Я оглянулся. Все смотрели сейчас на меня. Все ждали. Десятки глаз упирались мне в спину. Проход между ярусами был плотно забит пробкой из человеческих тел. В этот момент я подумал: «А что будет, если я не добьюсь результата с первой попытки? Второй мне уже не позволят. Потом меня просто порвут на куски».
Я решительно отогнал от себя эту мысль, сосредоточился, сконцентрировался на том, что сейчас должен сделать. Развернулся, схватил левой рукой своего пациента за отвороты клифта, потянул его на себя, как бы подсаживая, и резко и неожиданно, без замаха, двинул в поддых.

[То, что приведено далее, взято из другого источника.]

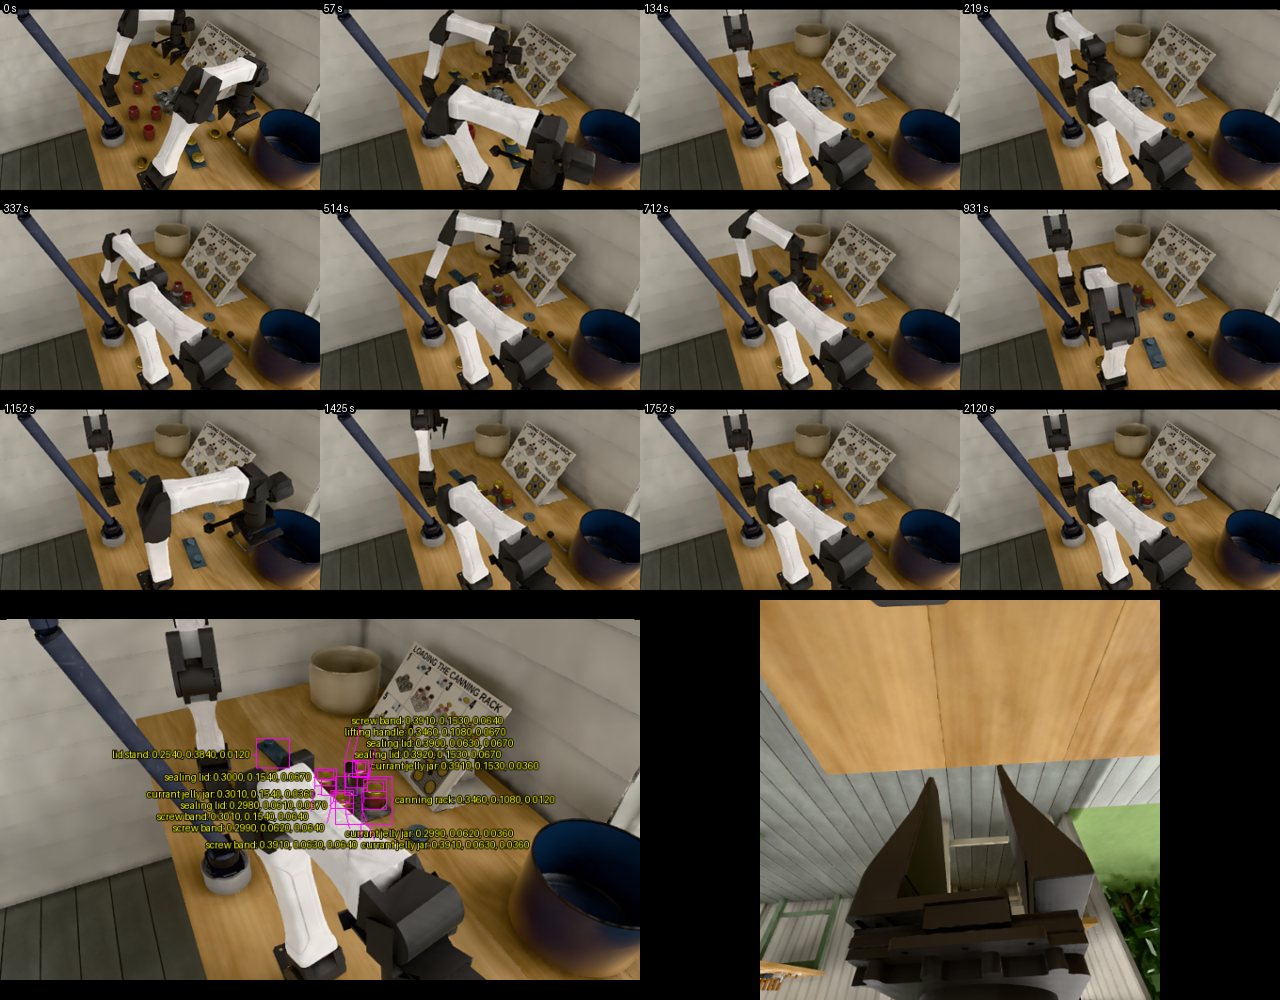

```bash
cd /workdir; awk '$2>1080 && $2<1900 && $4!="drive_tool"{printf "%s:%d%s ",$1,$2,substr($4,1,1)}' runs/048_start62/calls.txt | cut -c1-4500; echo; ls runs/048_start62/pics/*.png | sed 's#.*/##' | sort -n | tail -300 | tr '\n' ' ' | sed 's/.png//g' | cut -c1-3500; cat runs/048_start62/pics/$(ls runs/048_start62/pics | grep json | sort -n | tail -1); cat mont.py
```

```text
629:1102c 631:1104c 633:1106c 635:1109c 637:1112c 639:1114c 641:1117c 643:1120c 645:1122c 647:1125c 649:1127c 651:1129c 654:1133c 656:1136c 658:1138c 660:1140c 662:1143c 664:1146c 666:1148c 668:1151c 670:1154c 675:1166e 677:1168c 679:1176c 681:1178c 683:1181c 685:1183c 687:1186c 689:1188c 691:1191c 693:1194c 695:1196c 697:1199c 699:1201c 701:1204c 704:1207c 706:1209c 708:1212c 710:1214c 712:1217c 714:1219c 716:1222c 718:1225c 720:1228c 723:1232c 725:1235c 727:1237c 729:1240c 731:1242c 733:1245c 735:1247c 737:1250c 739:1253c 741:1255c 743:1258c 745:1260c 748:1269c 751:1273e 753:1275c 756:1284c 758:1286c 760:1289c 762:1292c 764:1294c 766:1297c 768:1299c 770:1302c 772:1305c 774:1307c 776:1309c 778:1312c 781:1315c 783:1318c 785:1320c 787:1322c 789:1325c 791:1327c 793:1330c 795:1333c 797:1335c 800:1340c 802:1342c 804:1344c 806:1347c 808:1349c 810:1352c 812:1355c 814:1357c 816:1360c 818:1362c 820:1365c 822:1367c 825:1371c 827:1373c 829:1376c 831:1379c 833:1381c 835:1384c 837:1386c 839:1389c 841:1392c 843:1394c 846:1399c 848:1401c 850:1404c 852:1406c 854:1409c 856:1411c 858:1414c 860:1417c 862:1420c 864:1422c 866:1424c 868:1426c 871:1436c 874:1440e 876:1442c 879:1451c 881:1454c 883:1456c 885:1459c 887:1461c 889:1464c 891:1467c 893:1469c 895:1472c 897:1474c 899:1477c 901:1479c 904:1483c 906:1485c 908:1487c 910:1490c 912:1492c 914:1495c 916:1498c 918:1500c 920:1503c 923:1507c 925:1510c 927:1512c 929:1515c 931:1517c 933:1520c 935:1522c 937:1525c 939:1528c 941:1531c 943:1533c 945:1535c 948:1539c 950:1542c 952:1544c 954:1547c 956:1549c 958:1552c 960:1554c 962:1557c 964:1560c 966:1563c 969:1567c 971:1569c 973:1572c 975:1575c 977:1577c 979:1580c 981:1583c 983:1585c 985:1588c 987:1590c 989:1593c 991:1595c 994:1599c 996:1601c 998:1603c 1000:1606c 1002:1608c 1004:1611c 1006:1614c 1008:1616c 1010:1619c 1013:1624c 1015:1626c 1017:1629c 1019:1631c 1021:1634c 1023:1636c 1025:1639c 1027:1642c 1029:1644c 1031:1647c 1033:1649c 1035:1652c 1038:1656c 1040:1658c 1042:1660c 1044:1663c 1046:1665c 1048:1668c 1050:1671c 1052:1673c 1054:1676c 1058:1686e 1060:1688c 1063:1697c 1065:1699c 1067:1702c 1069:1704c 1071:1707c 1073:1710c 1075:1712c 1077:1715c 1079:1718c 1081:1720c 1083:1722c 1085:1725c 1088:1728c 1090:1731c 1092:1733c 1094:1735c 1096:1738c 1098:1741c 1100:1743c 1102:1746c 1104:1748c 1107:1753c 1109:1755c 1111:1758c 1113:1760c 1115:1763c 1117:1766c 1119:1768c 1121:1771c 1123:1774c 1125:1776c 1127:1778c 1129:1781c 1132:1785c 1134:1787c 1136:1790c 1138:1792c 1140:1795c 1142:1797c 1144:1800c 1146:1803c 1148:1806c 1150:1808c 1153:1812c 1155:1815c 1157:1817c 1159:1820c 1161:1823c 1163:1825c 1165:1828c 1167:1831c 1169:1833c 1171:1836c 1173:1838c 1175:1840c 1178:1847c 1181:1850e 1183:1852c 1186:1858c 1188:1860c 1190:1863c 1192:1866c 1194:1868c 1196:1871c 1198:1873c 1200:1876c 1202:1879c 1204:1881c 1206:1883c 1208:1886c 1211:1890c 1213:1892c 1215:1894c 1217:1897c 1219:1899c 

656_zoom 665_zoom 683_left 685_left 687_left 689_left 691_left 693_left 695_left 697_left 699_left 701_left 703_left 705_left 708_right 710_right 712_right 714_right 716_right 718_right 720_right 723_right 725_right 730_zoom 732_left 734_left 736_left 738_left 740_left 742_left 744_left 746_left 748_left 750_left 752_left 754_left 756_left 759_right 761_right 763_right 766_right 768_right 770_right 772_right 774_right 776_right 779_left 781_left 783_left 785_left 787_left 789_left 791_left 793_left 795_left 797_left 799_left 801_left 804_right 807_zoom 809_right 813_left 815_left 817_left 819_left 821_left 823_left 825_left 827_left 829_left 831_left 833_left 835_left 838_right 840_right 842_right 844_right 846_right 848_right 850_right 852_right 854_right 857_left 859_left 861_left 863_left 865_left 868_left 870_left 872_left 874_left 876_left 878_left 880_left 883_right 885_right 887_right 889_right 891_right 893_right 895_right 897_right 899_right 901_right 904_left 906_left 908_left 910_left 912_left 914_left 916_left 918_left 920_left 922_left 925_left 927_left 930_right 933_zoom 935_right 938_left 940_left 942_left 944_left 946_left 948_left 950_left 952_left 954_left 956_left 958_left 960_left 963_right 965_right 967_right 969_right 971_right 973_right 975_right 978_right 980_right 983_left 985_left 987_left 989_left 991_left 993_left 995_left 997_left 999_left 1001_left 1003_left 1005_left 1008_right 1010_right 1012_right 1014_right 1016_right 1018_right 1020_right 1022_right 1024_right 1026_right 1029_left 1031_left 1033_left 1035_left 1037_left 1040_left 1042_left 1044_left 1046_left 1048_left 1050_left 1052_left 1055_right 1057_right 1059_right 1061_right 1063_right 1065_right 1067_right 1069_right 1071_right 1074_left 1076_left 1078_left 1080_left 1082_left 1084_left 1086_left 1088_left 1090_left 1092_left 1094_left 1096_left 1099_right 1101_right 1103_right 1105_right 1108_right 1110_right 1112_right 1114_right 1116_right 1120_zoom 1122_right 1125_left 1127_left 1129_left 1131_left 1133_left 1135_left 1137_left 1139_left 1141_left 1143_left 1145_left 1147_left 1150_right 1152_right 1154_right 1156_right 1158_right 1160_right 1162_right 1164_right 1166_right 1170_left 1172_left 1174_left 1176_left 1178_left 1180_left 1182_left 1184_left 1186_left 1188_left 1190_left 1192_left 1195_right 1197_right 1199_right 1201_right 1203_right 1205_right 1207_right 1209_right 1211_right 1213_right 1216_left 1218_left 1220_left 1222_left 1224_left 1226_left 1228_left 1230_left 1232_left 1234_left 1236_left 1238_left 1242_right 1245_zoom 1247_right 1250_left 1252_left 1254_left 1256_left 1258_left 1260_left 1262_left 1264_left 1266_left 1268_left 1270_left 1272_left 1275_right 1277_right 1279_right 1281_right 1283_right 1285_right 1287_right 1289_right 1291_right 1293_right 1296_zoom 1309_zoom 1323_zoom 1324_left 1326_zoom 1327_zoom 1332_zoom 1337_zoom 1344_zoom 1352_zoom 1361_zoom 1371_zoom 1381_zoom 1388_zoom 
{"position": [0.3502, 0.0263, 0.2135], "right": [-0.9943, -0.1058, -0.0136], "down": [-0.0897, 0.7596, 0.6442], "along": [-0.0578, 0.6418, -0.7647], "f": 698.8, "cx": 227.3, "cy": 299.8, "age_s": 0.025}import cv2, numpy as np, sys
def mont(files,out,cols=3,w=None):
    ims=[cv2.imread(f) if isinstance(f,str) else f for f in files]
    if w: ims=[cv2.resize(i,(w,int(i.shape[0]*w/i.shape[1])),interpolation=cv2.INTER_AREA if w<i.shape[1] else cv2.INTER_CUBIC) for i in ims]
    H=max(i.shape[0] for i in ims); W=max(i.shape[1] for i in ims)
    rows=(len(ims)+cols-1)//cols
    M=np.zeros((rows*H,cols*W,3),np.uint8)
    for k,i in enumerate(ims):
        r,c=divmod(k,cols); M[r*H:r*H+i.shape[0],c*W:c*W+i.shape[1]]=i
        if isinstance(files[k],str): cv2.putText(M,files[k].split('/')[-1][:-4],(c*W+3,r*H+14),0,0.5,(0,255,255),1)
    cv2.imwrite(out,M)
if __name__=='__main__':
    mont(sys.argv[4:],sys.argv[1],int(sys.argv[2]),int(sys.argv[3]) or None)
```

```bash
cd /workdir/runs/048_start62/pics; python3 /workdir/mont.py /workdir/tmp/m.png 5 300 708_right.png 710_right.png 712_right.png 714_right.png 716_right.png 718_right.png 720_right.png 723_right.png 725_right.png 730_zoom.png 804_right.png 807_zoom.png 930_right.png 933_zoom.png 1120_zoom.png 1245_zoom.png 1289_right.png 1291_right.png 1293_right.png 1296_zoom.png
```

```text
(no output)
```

Толпа у меня за спиной шумно вздохнула. Здоровый тип в майке удивленно икнул. Я весь напрягся. Я приготовился к тому, что он сейчас так саданет меня локтем, что я больше не оклеймаюсь. Но все пока было спокойно. В камере повисла напряженная тишина.
— Нормально. Нормальненько… — негромко пробормотал я, но голос мой разнесся по всей камере. Его было слышно и на галерке. — Рефлекторная остановка. Старый способ… Сейчас, сейчас…
А мой пациент уже пытался cecть. Я поддержал его за плечи, подстраховал.
— Да ты… чего? — хватая ртом воздух, еле выговорил оживший старик. — Чего же ты… чего же ты, падла, творишь? Я ж помочу…
— Стучит? — ласково промурлыкал я ему прямо в ухо. — Спрашиваю, стучит?